Desde una perspectiva filogenética, dice Garralda, se sabe que el movimiento de los
órganos internos se produce mediante la musculatura lisa; y el movimiento
externo, el de la acción y el desplazamiento, que no es posible sin el primero, se
hace por medio de la musculatura estriada, y pone en relación al sujeto con el medio
y los otros.
El aparato muscular estriado es un sistema muscular complejo, que se estructura
progresivamente en cada individuo por medio de receptores sensoriales profundos en
los que se modulan los diversos matices del tono muscular, para llegar a un control
de la conciencia que nunca es total. Así, la acción corporal a partir de la musculatura
estriada tiende a eslabonarse con diferentes grados de conciencia, en tanto que el
movimiento de los órganos internos no establece conexiones con la corteza cerebral.
Para Garralda, el movimiento muscular no parece tener en principio ninguna
significación consciente, pero sí es percibido y representado en un sistema
inconsciente de imágenes psíquicas, equivalentes a lo que Dolto llamó “imagen
inconsciente del cuerpo”. Y es a partir de esto que se estructura un “yo corporal” que
va más allá de un “yo piel”, término de Didier Anzieu que después revisaremos, en el
que sólo participaría una sensibilidad superficial. En lugar de eso, el yo-corporal se
configura por el propio movimiento y por la relación con otros cuerpos.
En el mismo sentido, André Lapierre, también ubicado entre las concepciones
psicoanalíticas y psicomotrices, apunta a la tridimensionalidad de lo que llama el “yo-
carne”; las sensaciones que el sujeto tiene no conciernen sólo a la piel, sino a la
musculatura que tiene su propia sensibilidad: los músculos se transmiten unos a otros
cierta presión que llega a los tendones y a las articulaciones. La carne, el músculo, es
emisor y receptor.
“El yo corporal no es solamente una superficie, sino también un volumen; no sólo un
continente, sino también un contenido; un espacio interno emisor de sensaciones y
vivido en lo imaginario inconsciente como la sustancia del yo, sin la cual la piel no es
más que un envoltorio vacío.” (Lapierre, 1997: 86)

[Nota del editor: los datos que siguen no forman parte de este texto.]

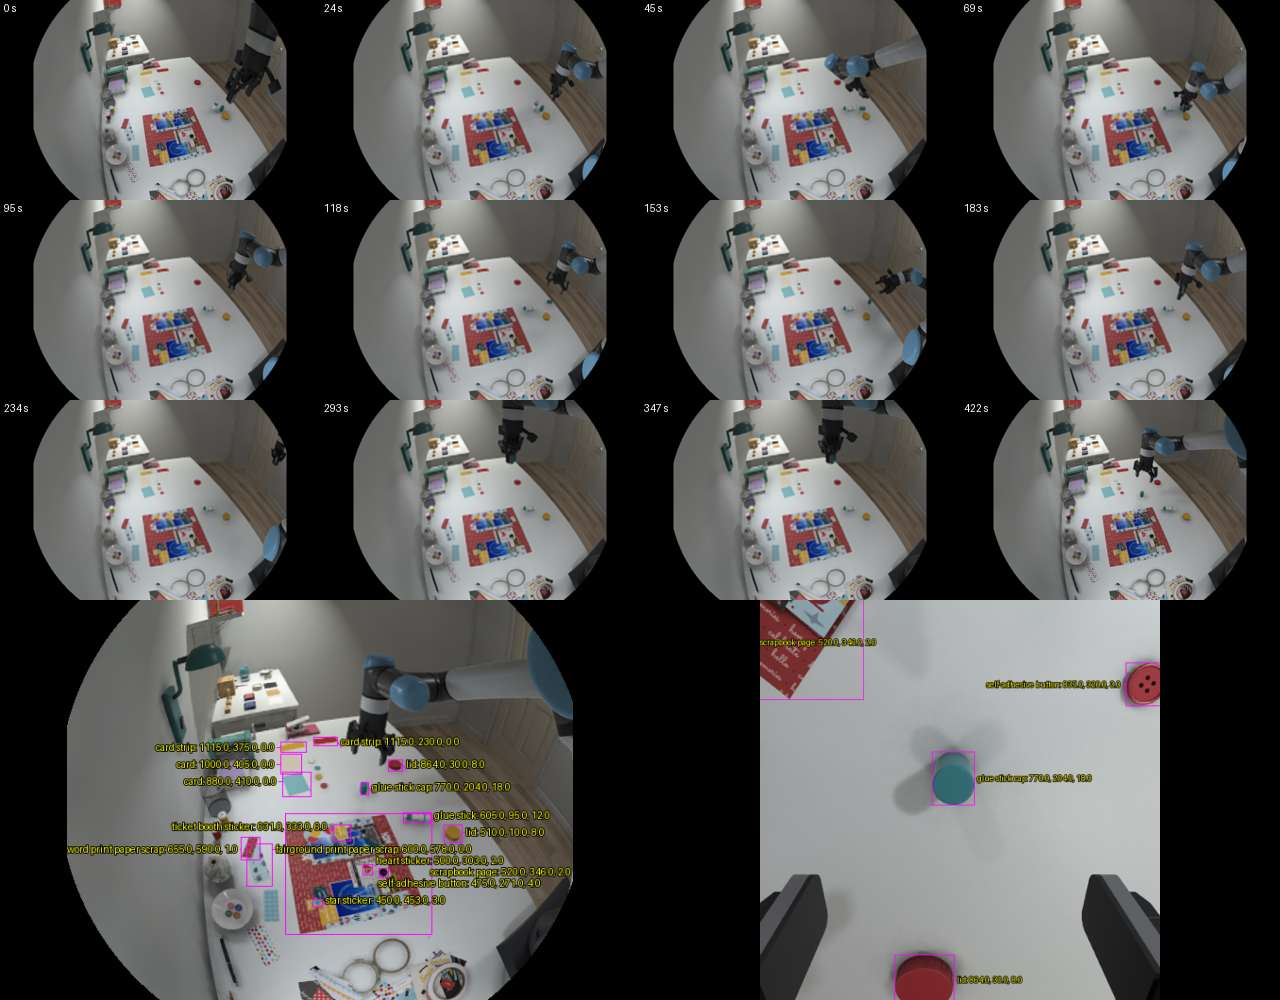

En el desarrollo psíquico y motor de los seres humanos, la acción motriz opera la
conexión entre las percepciones aisladas iniciales y la constitución de un sentido
global, en donde todas esas sensaciones se articulan a favor de la construcción del sí
mismo: hasta los 6 meses, dice Lapierre, el movimiento del bebé sólo logra
sensaciones corporales dispersas que no se integran a una globalidad. A los 9 meses
(de los 6 a 18, según Lacan) las sensaciones dispersas se unen en una
representación global. Se trata del estadio del espejo en que se unifican los
fragmentos perceptuales en una totalidad por la identificación con una imagen global.
Este momento es fundamental para constituir un primer esbozo del yo. Alrededor de
los dos años, en la etapa llamada anal, el niño ya tiene un dominio muscular que
afirma su identidad corporal, su autonomía, y aparece un yo consciente.
Estamos hablando de un cuerpo que se mueve, que emplea la musculatura estriada
para reproducir los patrones motores aprendidos y para reproducir patrones
ajustables al azar de las situaciones vividas.
El aparato muscular estriado tiene un rol fundamental entre lo consciente y lo
inconsciente, presentando una gama de estados de conciencia que se alcanzan con
acciones corporales particulares y aunque alcance ciertos grados de conciencia no
alcanza el control consciente total. Esto quiere decir que cuando nos movemos, parte
de la acciones quedan en un nivel inconsciente. En suma: moverse supone siempre
ciertos grados de inconciencia y ciertos grados de control consciente.
El movimiento y las representaciones mentales (conscientes e inconscientes)
mantienen vínculos de complementariedad, no son traducciones unas de otras, sino
polos de un mismo proceso que consiste en que todas las acciones corporales están
acompañadas de representaciones mentales.